Pinter Leads Protest against War "Madness"Date: 20 September 2001
Harold Pinter (pictured) is among a group of theatre celebrities leading the protest against military action in Afghanistan. Pinter joins Corin Redgrave, Roger Lloyd Pack, Bryony Lavery and others to highlight their concerns in a letter addressed to British newspapers today, 20 September 2001.
The letter opens with a plea on behalf of "all those who were killed in New York and Washington", to stop what the authors refer to as "this madness!" The thrust of the group's argument centres on the possibility of retaliatory strikes by the US coalition creating further victims of conflict, and paving the way for a new wave of terrorist attacks.
The artists claim that "out of the carnage and rubble of a new crusade will come new terrorists, even more desperate and ruthless than before". They also express concern about the Afghan peasant farmers, whom they believe have little knowledge either of American concerns or of the terrorists lurking in their own country.

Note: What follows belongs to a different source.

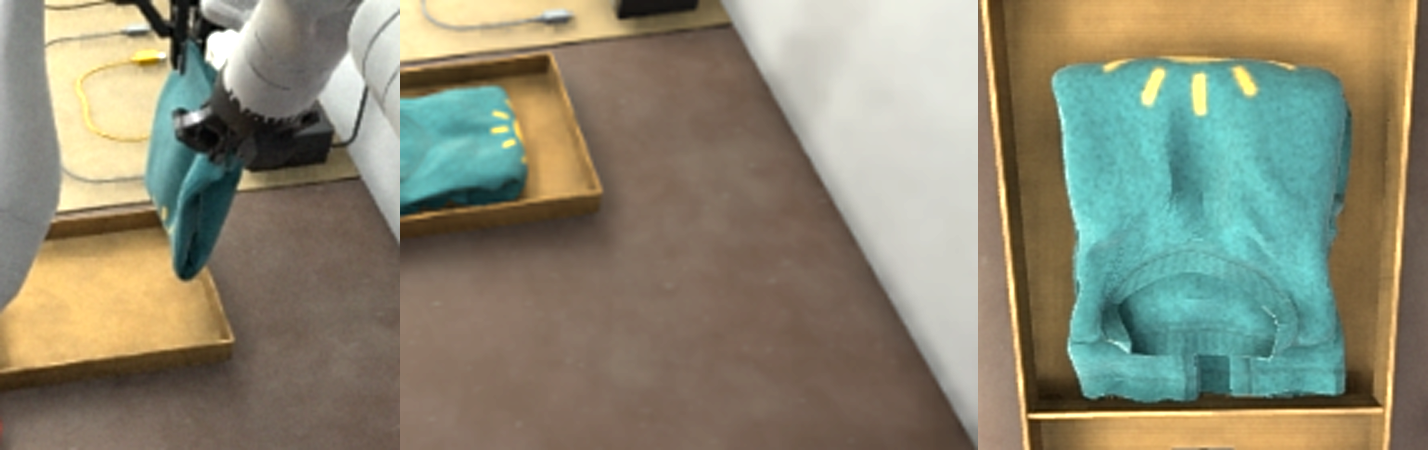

The letter concludes by stating that a "war against international terrorism will be a war of rich against poor, of haves against have-nots", and calls for a war against poverty instead.
Pinter has continued, both on and off-stage, to be a vehement critic of political regimes at home and abroad. He was strongly against NATO's bombing of Serbia, calling it "a bandit action, committed with no serious consideration of the consequences, ill-judged, ill-thought, miscalculated, an act of deplorable machismo". Indeed, many of the playwright's works reflect themes of the individual wrestling against a barbaric state.
One for the Road, which dates back to 1984, is a highly direct work portraying interrogation and verbal torture. Mountain Language, first performed at the National Theatre starring Michael Gambon, has been described as a "short sharp shock, focussing on the brutalities of society". Pinter has been awarded the CBE, European Prize for Literature (Vienna), numerous honorary degrees and the Laurence Olivier Special Award.
Lloyd Pack, familiar to TV viewers for roles in Only Fools and Horses and The Vicar of Dibley, is currently starring in the West End's Art. Redgrave's recent theatre work includes The Cherry Orchard (National Cottesloe), A Song at Twilight and Tennessee Williams' Not About Nightingales. The world premiere of the last was co-produced by Moving Theatre at the National. It went on to Houston and Broadway, earning Redgrave Best Actor nominations from the Olivier, Tony and Drama Desk Awards for his portrayal of a sadistic prison warden.
Prolific playwright and director Bryony Lavery's recent stage work includes Goliath (Bush Theatre, London) and A Wedding Story (Birmingham Rep, Soho Theatre). She has also adapted the Finnish drama, Cherished Disappointments In Love, for Soho Theatre's Autumn 2001 season. Her dramatisation of Angela Carter's The Magic Toyshop is currently on tour.